人生100年時代の到来といわれるようになりました。超高齢社会の中で「健康寿命」を伸ばすには、「オーラルフレイル」にならないように、自分の抱える問題をしっかりと解決していくことがポイントです。
連載第1回目は、そのオーラルフレイルについてご紹介します。オーラルフレイルは、まだあまり知られていないかもしれませんね。そこで、まず「フレイルとは何か?」から説明します。

フレイルとは?

フレイルとは、海外の老年医学会が使用している「Frailty(フレイルティ)=虚弱、脆弱」に対する日本語訳で、歳をとって筋力や認知機能、社会とのつながりなどが低下した状態を指します。多くの人がこのフレイルを経て、要介護状態になると考えられます。

フレイルでは、

  • 低栄養などによって筋力が低下し、身体機能が衰える。
  • 身体機能の衰えによって活力が低下し、認知機能が衰える。
  • 精神的な活力の低下や筋力の低下で、社会交流が減っていく。
  • 閉じこもりがちになることで食欲が失せ、さらに身体機能や精神的な活力が減る。

といった負のスパイラルが出来上がっていきます。
そうならないために、下記のような実践が重要です。

フレイルにならないための「3つの心得」実践していますか?

しっかり食べて
バランスよく栄養を摂る!

食欲・口腔機能の
衰えはありませんか?


しっかり運動する!

運動機能の衰えは
ありませんか?


自分にあった活動を
見つける!

趣味やボランティア活動、
就労などをしていますか?


この3つの心得の中でも、身体的・精神的活力を生むために大事なのは、バランスのとれた食事をしっかり摂ることです。

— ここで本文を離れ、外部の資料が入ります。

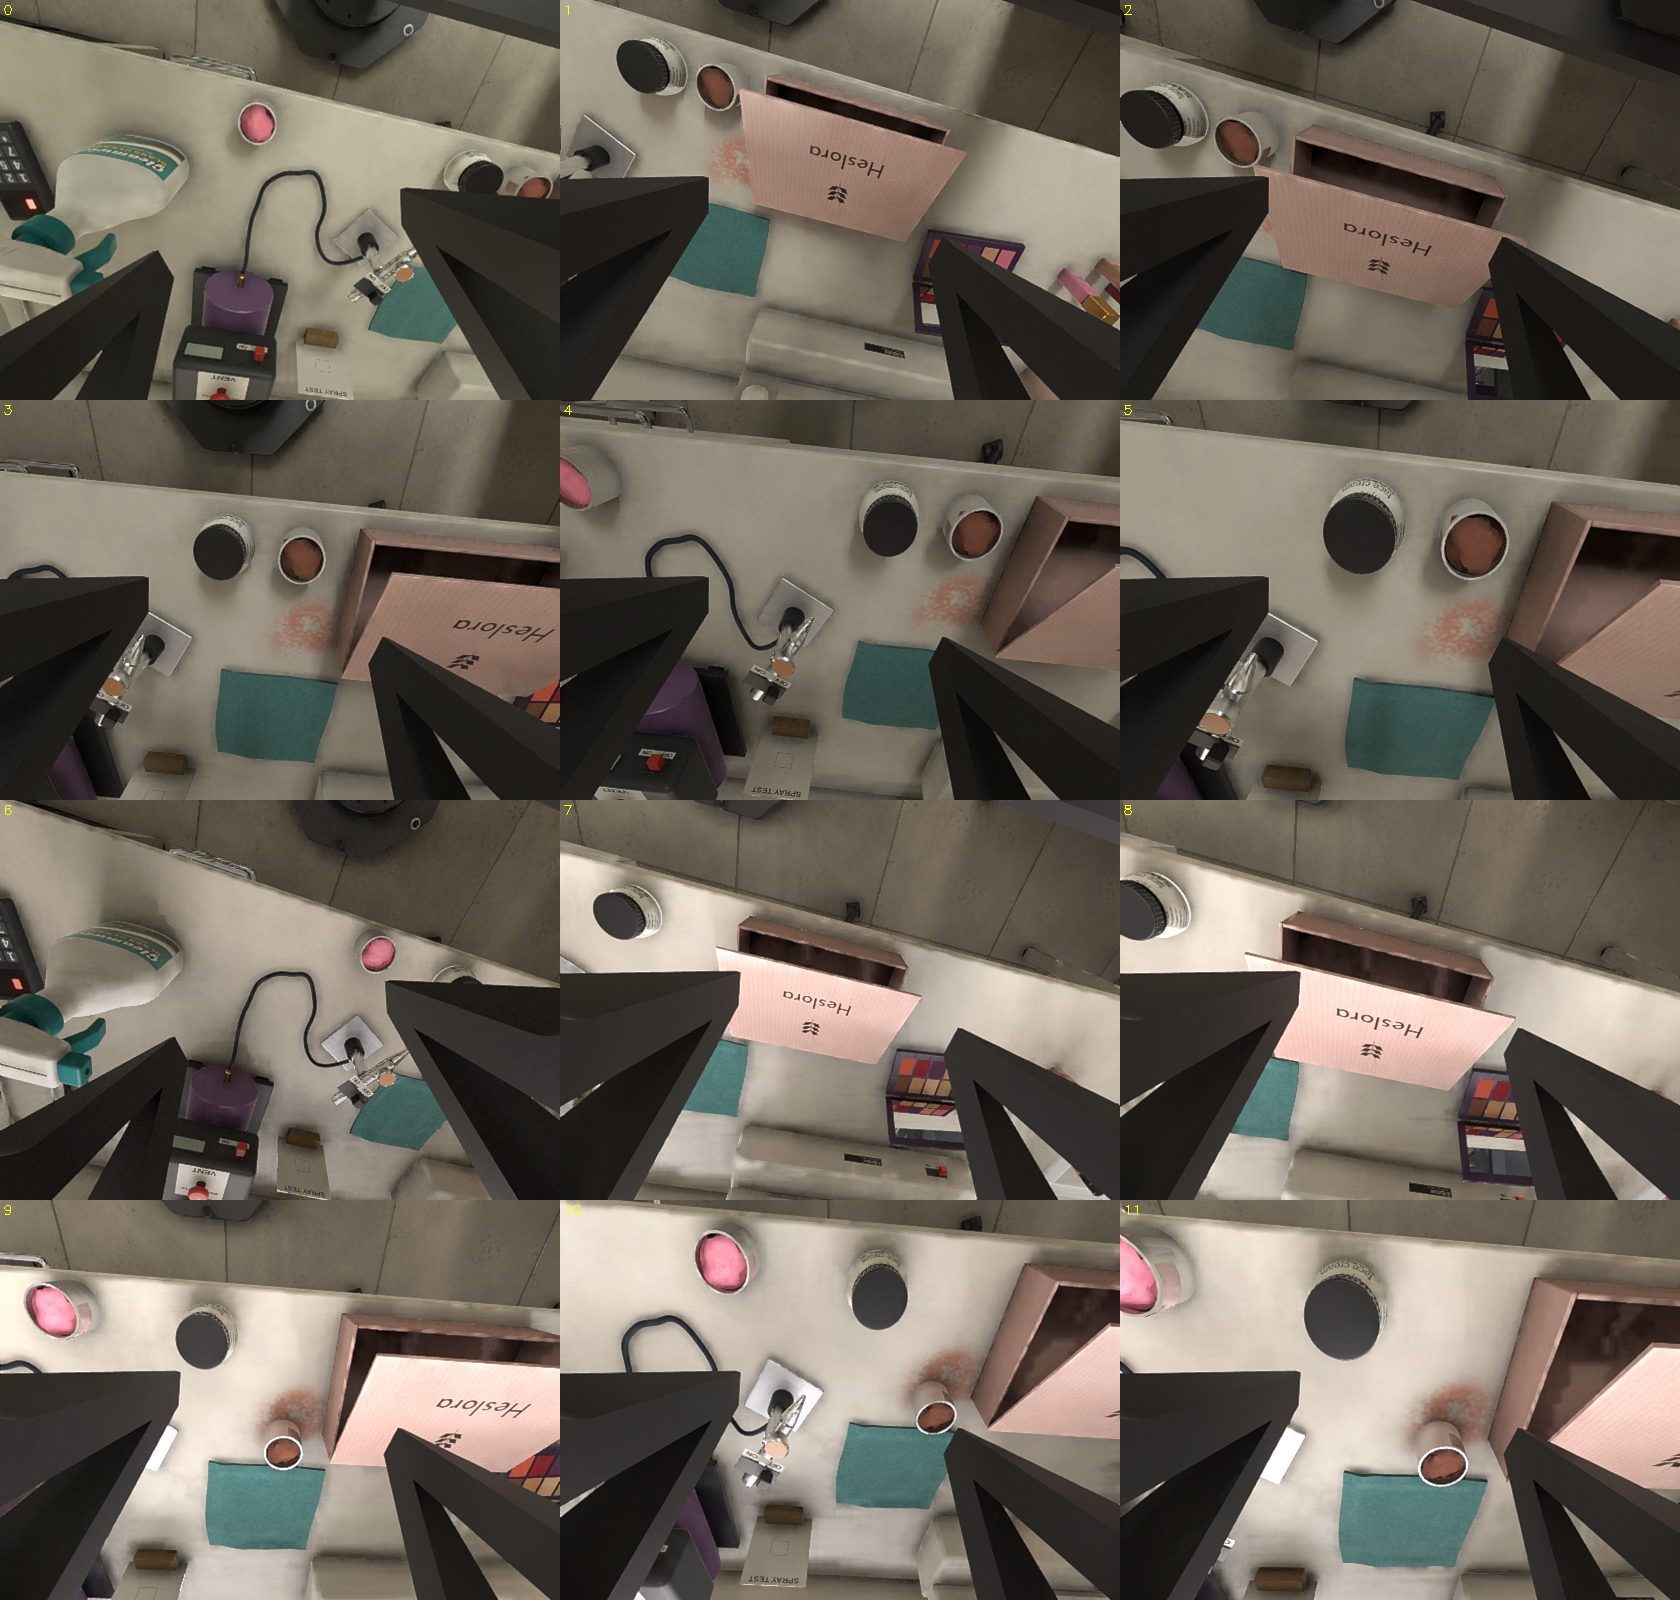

しかし、歯の本数が減る、入れ歯が合わない、食べる・飲み込むための口腔機能が衰える、などによって、食事を控えたり、偏ったものばかり食べるようになると、身体的・精神的な衰えが始まります。そして要介護になる可能性も高まるのです。

それが「オーラルフレイル」。

健康寿命を左右するオーラルフレイル

オーラルフレイルで問題になるのは、

  • 歯の本数が減り、思うように噛めない
  • 入れ歯が合わずに、噛めないものが増える
  • 食事量が減ることで、胃(の筋肉)が弱くなり、さらに食事量が減る
  • 口の中が乾燥するため、水分の少ないものを食べにくくなる
  • 口の中の不調によって滑舌が低下し、コミュニケーションが取りにくくなる
  • 口の中の乾燥によって口臭が強くなり、人と接する機会を減らしてしまう
  • 飲みこむ力が低下してむせる
  • 口の筋肉が低下して噛みにくくなる、食べこぼす
  • 一緒に食べる家族や友人が減り、孤食が増える

などが挙げられます。

これらの問題を一つずつ解決していくことが、いつまでも健康でいられる生活づくりの秘訣。
また、それぞれを単体で考えるのではなく、健康とは社会参加して人と接する機会を増やしたり、運動して体の筋肉をつけたりすることと密接に関係があります。
「社会参加」「運動」そして「口の中の健康」を一緒に考えることで、健康寿命を延ばし、いつまでも楽しい生活を送りたいものです。